Asteroid Threat : Defending Our Planet from Deadly Near-earth Objects (9781616149147)

by William E. Burrows

  As every police officer, sports coach, physician, lawyer, and businessman or businesswoman knows, competition requires knowing the opponent, and the more thoroughly, the better. That certainly applies to planetary defense—to competition with NEOs—which is why the Spaceguard Survey called for increased observation, notably by optical astronomy, radar astronomy, and physical observation with photometric equipment. In common with other asteroid and comet watchers around the world, its collective membership also called for international cooperation. “That the hazard posed by NEO's is a problem for all humankind hardly needs repeating,” they repeated. “The likelihood of a particular spot being the target of an impact is independent of its geographic position, so that we are all equally at risk.”22

  The community has been well aware of the danger for decades. Congress got on board in 1998 after hearings were held that May. There, Clark Chapman, William Ailor of the Aerospace Corporation, Gregory Canavan of the Los Alamos National Laboratory, John Lewis of the University of Arizona, and Carl Pilcher, the director of NASA's science program, testified about the threat and what was being done to address it.

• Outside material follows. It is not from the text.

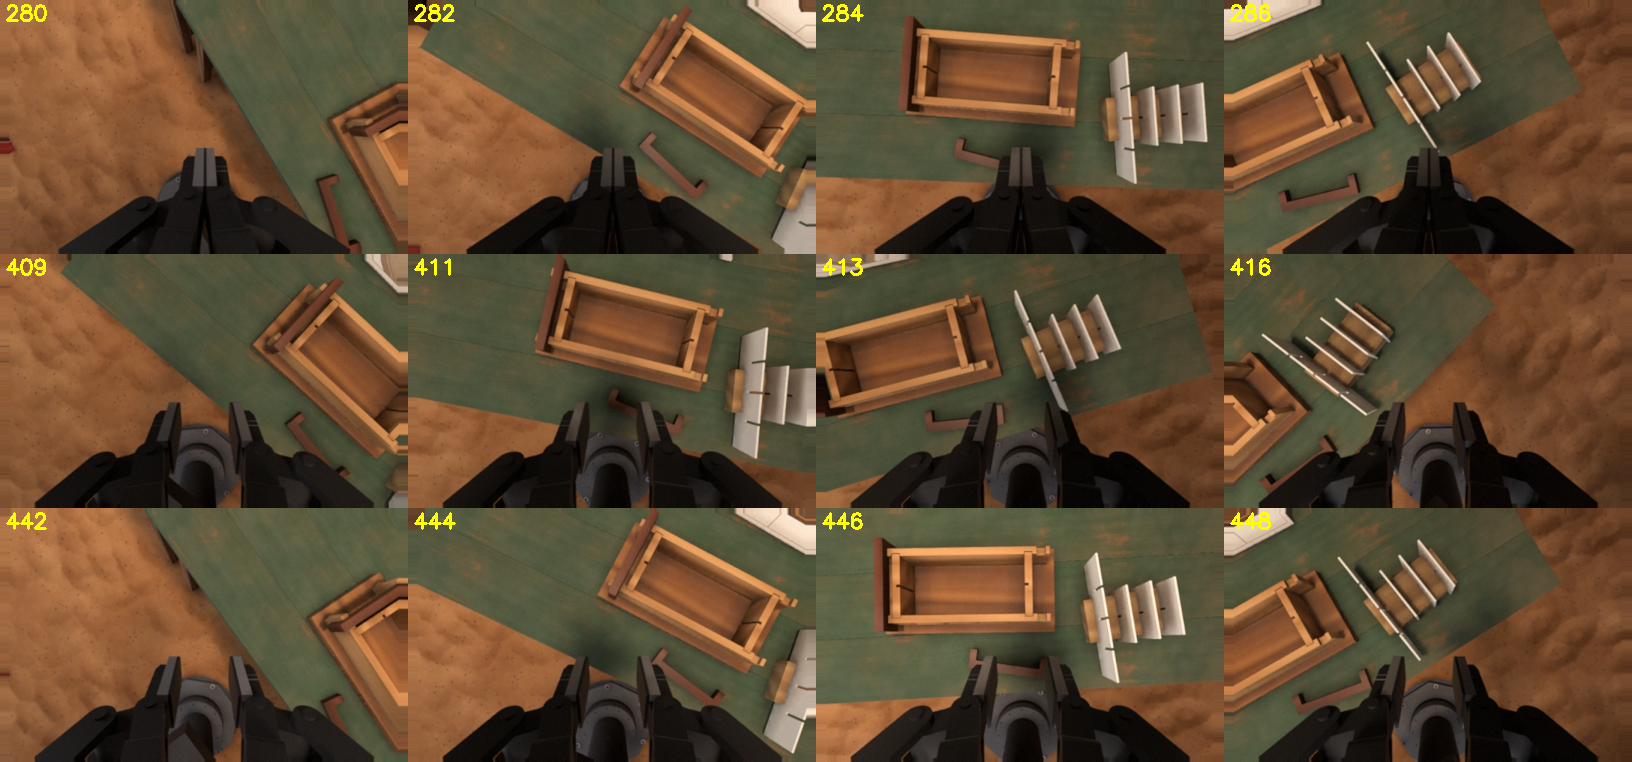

  Pilcher told the Subcommittee on Space and Aeronautics that NASA was so concerned about what its and other telescopes picked up that it was committed to cataloging within a decade 90 percent of all NEOs with a diameter larger than one kilometer and that the program was on track to do so. He added that the budget for completing this task had been doubled to $3 million and that that allocation—relatively meager as it was—would at a minimum be maintained. Canavan told the subcommittee that improved technology had increased the detection rate, but that long-period comets—those that cross Earth's path—remained a serious concern and could constitute as much as half of the NEO threat. He also repeated the axiom that asteroids had to be characterized (meaning adequately defined) for their threat to be reduced, and he called for cooperation between the Department of Defense and NASA, as happened in the Clementine II mission in 1994, when they combined to test spacecraft components and sensors by sending the spacecraft to observe the Moon and asteroid 1620 Geographos. Usable data came back from the Moon but not from the asteroid because of a technical malfunction. Ailor discussed the Leonid meteor shower and the danger it would pose to satellites when it started in November. It was a spectacular show and caused no apparent harm to the Earth-circlers. And Lewis sounded a distinctly upbeat note by telling the subcommittee that asteroids were economically valuable because they could be mined, and he carefully pointed out that the keys to successful exploitation for minerals were lower launch costs and carefully choosing asteroids that are the most accessible and have the richest mineral concentrations.23

  The congressmen, clearly impressed by the presentations, reacted by reaffirming what NASA was already doing. They formally mandated it to catalog within a decade—by 2008—90 percent of near-Earth asteroids (NEAs) a kilometer or larger, and that became the Spaceguard Survey. The name memorializes Arthur C. Clarke: Saint Arthur, the Visionary. Many others have decided to pay homage to Clarke the same way. The International Astronomical Union's Working Group on Near-Earth Objects held a workshop in 1995, beginning the Space Survey, which led to the creation of the private, international Spaceguard Foundation that was started in Italy in 1996 and that is dedicated to discovering and studying NEOs. There is also a Japan Spaceguard Association (which is based in Tokyo) and the Bisei Spaceguard Center (also in Japan), which do the same thing. And Spaceguard UK operates the Spaceguard Centre in Knighton, which was set up to provide information on asteroid and comet impacts, to find ways of predicting them, and to get that information to the news media and educational institutions.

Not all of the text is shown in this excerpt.